Here, the arbitrator's letter containing the award consists largely of random observations about the case in general and about some of the evidence. McGuire attempts to characterize these observations as factual findings, and, utilizing the report of proceedings, meticulously dissects them. Following this endeavor, apparently intended to convince us that the arbitrator "imperfectly" exercised his powers, McGuire argues that the "findings" are unsupported by the evidence, and that therefore the award resulted from an erroneous application of the law, because there are no facts to support the legal conclusions apparently drawn from the facts by the arbitrator. McGuire has misread RCW 7.04.160(4).
An error of law appearing on the face of the award is one that is recognizable from the language of the award. See, e.g., Kennewick Educ. Ass'n v. Kennewick Sch. Dist. 17, 35 Wn. App. 280, 666 P.2d 928 (1983) (arbitrator identified portion of award as punitive damages). No such error appears on the face of this award.

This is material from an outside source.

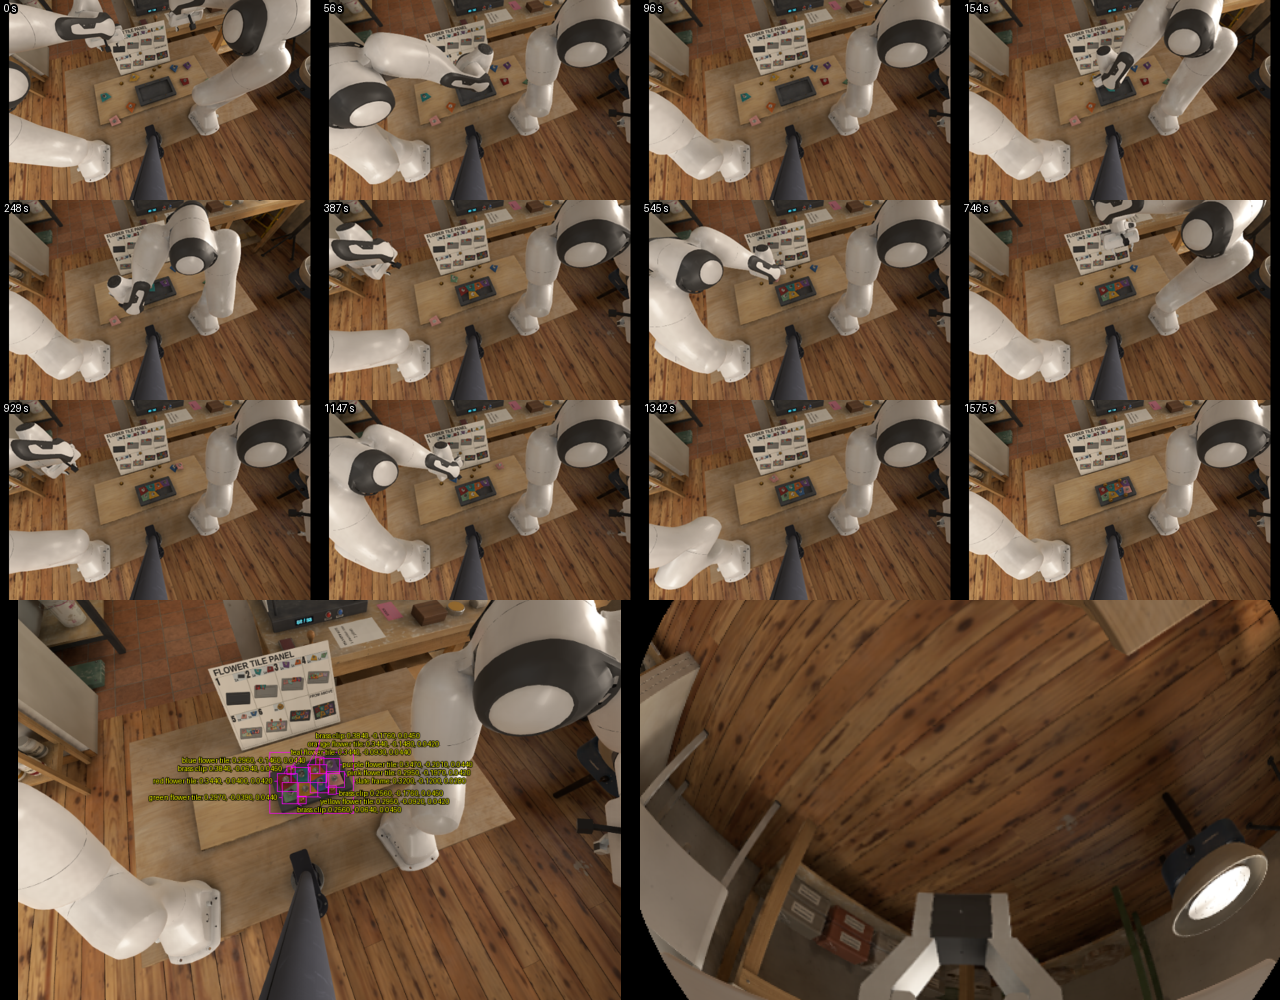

The award was contained in two sentences of the arbitrator's 3-page letter, viz.:
. . . I find that the plaintiff is entitled to judgment against the defendants in the sum of $24,789.92, by way of reimbursement.
. . . I am finding that the balance due the plaintiff for management fees is offset by shortfall in rentals.
McGuire properly concedes that these statements cover all three issues submitted to the arbitrator: (1) whether Westmark was entitled to reimbursement for expenses advanced; (2) whether Westmark was entitled to payment for commissions; and (3) whether McGuire was entitled to damages because of rental shortfalls. The statements were substantively sufficient on their face to settle the dispute on the merits, disposed of all the issues, and were clear enough to indicate the relief to which each party was entitled. See Lent's, Inc., 29 Wn. App. at 266. McGuire has not shown that the arbitrator either exceeded or, by failing to make a complete and final decision, imperfectly exercised his powers. RCW 7.04.160(4). The arbitrator was empowered to decide the issues submitted; he decided nothing more. He made a full and final decision. The statute equates imperfection with incompletion. There was no imperfection. Judicial scrutiny stops here.
 We do agree with McGuire, however, that the trial court erred in adding prejudgment interest to the award. Inasmuch as the court was foreclosed from going behind the face of award, it has no basis for determining whether the amount awarded met the test for prejudgment interest; this was part of the merits of the controversy, forbidden territory for a court. Cf. School Dist. 5, Snohomish Cy. v. Sage, 13 Wn. 352, 43 P. 341 (1896). See RCW 7.04.170. The interest added by the court must be deleted.
Affirmed, as modified.
ALEXANDER, C.J., and REED, J., concur.